No, it really doesn't work. Even two languages in the same basic family can end up with significant differences in patterns (witness Ruby versus Python, for instance, virtually the same language, significant difference in what is idiomatic). Trying to stretch a library from a language that is based on a super weak type system (on purpose; it is part of the Erlang solution to cross-version communication), immutability, pattern matching, and mailboxes into a language with a weak type system in a different way, mutability, conventional function calls, channels (very different than mailboxes), and all the other relevant differences may be theoretically possible, but it will always result in foreign environments in the language.
You can actually see this in the real world by the way that C is the de facto cross-language in-process bus on Linux. It bends everything that has to use it. Personally I consider it one of the biggest impediments to a new language getting off the ground because of the design decisions it forces on a new language at a young age. We are, slowly, getting past this in a variety of ways, but it's hard.
This is interesting. When I think of a programming language I tend to consider it a tool to express an idea. The ideas from Erlang Behaviours (not being an Erlang developer), seemed to be a fairly generalisable. So I would have thought the language is not so important.
The example of C as the de facto cross-language standard (it’s not just in Linux), is also interesting. Creating a C interface imposes on a library author a set of restrictions in expression, but is anything truely lost in doing this?
I am much more interested in the concepts/ideas being expressed than I am the language being used to express it.
Re the C part. Yes. A lot. You lose all the expressivity of your type systems and the way you manage memory. Plus you have to deal with the lack of specification of the C ABI.
See https://faultlore.com/blah/c-isnt-a-language/
The example for OPEN(2) isn't for Linux, it's for glibc. Languages are free to implement system calls and bypass glibc if they wish. This isn't the case on BSD as the libc implementation is the official interface, but nobody is forcing anyone to write C. The fact is, lot's of interesting software is written in C, and most people want to use it rather than re-implement things that have worked for decades.
Yes and no. In a way, yes we are forced to interact with C. The syscall are in C and the ubiquitiness of C has made it de facto the thing you need to limit yourself to.
syscall's are not in C. They are an interrupt instruction and some parameters in registers, and these can be emitted in a variety of languages. You only need to use C if you want to use libc of the platform.
You loose the expressiveness, no argument there. The poetry is not visible. Still, that’s just a matter for a wrapper in the consuming language.
E.g. beautiful Rust wrapper -> “Ugly C interface” -> “Ugly C interop layer” -> beautiful Go library
I mean, it’s a pain to maintain “ugly C interop”, but as these tend to be built after the fact anyway, other than cost I don’t see anything lost.
Nope, you cannot because there is information lost in the middle that means that some of what you wanted to express in order to make it beautiful in Go is not there anymore. The medium is lossy and you cannot recover from it.
What is beautiful in one language is often hideous in another. Translation is required.

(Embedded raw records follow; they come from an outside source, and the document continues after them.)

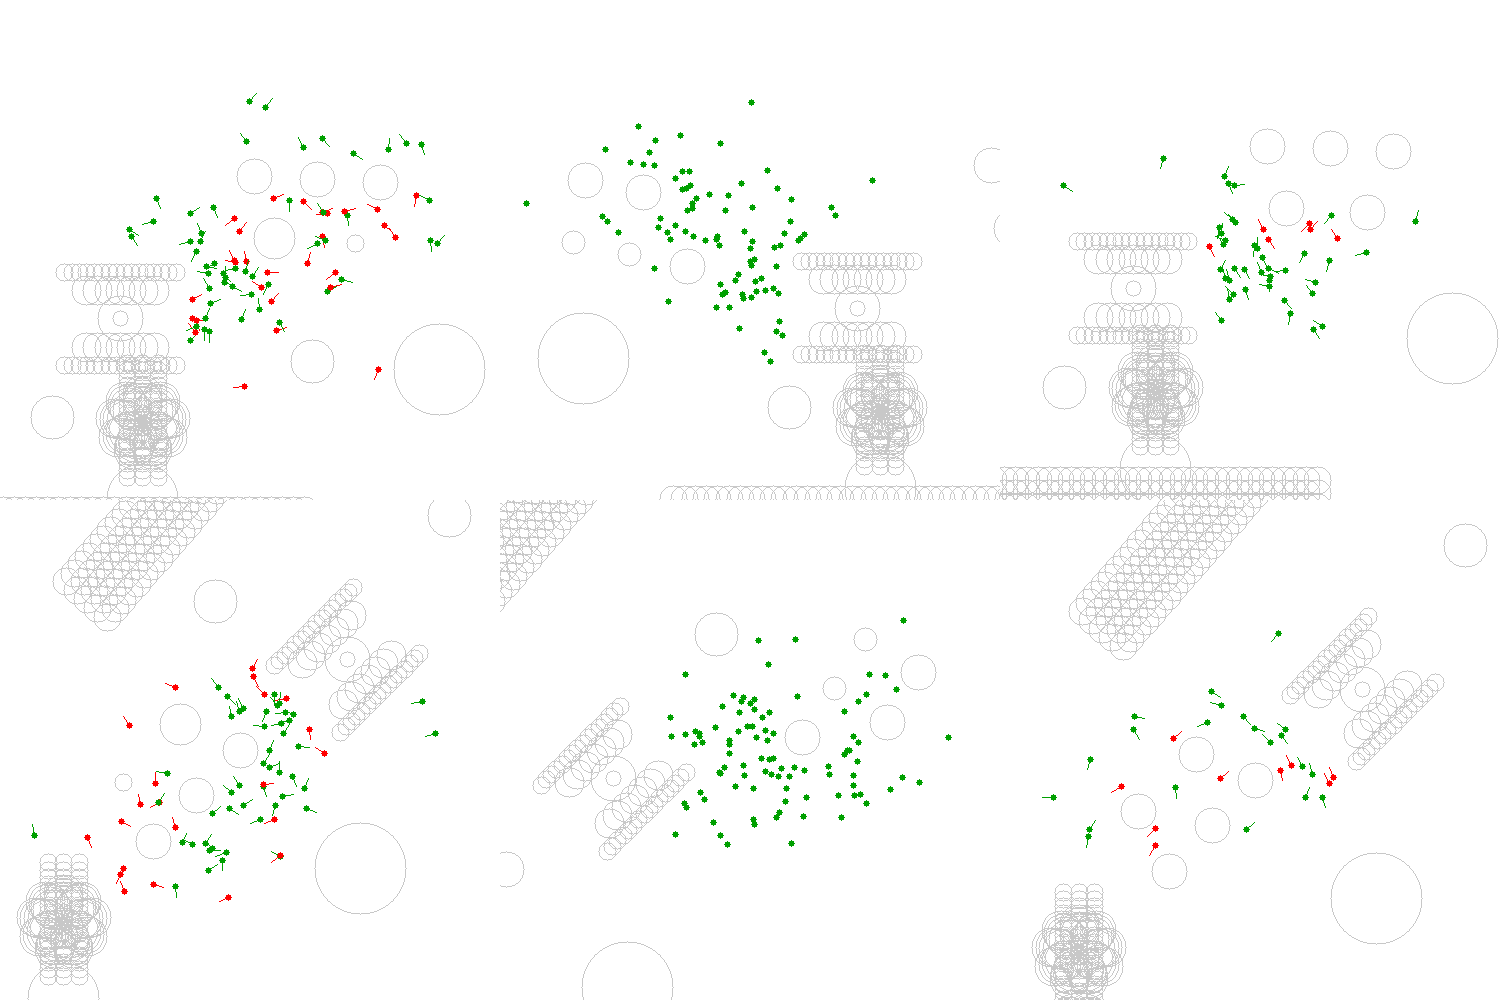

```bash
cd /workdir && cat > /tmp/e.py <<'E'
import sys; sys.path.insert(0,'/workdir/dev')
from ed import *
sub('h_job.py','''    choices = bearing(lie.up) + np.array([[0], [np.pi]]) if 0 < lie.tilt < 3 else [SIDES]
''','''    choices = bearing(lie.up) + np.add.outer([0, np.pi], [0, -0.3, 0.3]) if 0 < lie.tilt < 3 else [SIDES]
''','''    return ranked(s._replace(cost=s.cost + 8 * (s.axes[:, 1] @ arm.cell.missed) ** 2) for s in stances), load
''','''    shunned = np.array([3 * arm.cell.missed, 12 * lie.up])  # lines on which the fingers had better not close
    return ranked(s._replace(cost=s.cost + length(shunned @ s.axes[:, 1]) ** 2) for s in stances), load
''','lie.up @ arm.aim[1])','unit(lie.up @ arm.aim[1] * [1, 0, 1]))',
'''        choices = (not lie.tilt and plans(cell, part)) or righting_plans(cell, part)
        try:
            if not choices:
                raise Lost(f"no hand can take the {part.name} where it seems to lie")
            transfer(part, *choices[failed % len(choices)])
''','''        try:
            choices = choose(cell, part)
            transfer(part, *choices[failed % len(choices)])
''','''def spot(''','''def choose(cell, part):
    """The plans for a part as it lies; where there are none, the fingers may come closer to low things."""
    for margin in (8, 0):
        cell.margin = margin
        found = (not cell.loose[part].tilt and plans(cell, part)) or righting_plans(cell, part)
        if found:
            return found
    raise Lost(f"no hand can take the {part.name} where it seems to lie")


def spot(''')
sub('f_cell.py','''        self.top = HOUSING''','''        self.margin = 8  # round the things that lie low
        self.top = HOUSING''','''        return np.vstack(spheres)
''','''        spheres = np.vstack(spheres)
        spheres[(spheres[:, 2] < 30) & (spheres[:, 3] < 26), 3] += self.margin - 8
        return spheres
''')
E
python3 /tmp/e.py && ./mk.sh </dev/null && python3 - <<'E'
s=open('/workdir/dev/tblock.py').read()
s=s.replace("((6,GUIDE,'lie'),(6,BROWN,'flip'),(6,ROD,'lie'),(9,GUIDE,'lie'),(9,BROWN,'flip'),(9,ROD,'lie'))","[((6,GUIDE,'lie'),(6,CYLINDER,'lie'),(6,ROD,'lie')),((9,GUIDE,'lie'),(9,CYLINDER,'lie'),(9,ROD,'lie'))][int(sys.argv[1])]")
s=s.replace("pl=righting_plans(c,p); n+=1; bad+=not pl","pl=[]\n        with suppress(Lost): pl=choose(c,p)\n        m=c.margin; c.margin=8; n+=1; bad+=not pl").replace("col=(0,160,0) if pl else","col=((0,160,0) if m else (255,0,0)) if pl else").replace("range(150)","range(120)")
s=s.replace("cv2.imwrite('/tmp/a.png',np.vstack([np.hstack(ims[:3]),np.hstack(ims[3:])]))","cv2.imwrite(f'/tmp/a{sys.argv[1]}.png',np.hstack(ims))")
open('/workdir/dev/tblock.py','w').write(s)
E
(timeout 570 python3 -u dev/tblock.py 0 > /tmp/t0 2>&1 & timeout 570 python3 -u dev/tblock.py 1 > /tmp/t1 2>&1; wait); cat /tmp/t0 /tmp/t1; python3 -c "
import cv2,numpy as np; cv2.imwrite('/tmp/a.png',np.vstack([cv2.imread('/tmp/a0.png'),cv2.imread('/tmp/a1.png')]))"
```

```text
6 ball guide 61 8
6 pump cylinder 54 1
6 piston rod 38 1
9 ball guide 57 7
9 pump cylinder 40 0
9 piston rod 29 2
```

Much like with human translations of poetry. A good translation is not word for word, the translator captures the essence and re-expresses it in the other language. When done well, it is frankly a work of genius.
So the C interface is just a medium a “translation dictionary” if you will. To do it well requires the author of the wrapper to express the ideas in a form palatable to users of the other language. I get that this is not always done well, requires a bunch of work, and may raise the question “why not re-write?”. I’m happy to consider better alternatives.
You realise that the medium language is incapable of expressing that?
And yes, there are wip to a superset ABI
They are fairly generalizable, to a point.
The thing about Erlang behaviors is that they rely on several other pieces of Erlang to work well.
One big one is being able to be notified when another process goes down, or is aborted.
The other big one is being able to reason about state in the face of such failure.
Erlang decided to go with immutable data structures, shared nothing processes, and the OTP behaviors generally expect you to decompose the behavior of the various bits into functions that represent a single atomic step.
The more of those properties that you don't share with Erlang, the harder it will be to adopt OTP style semantics in your system.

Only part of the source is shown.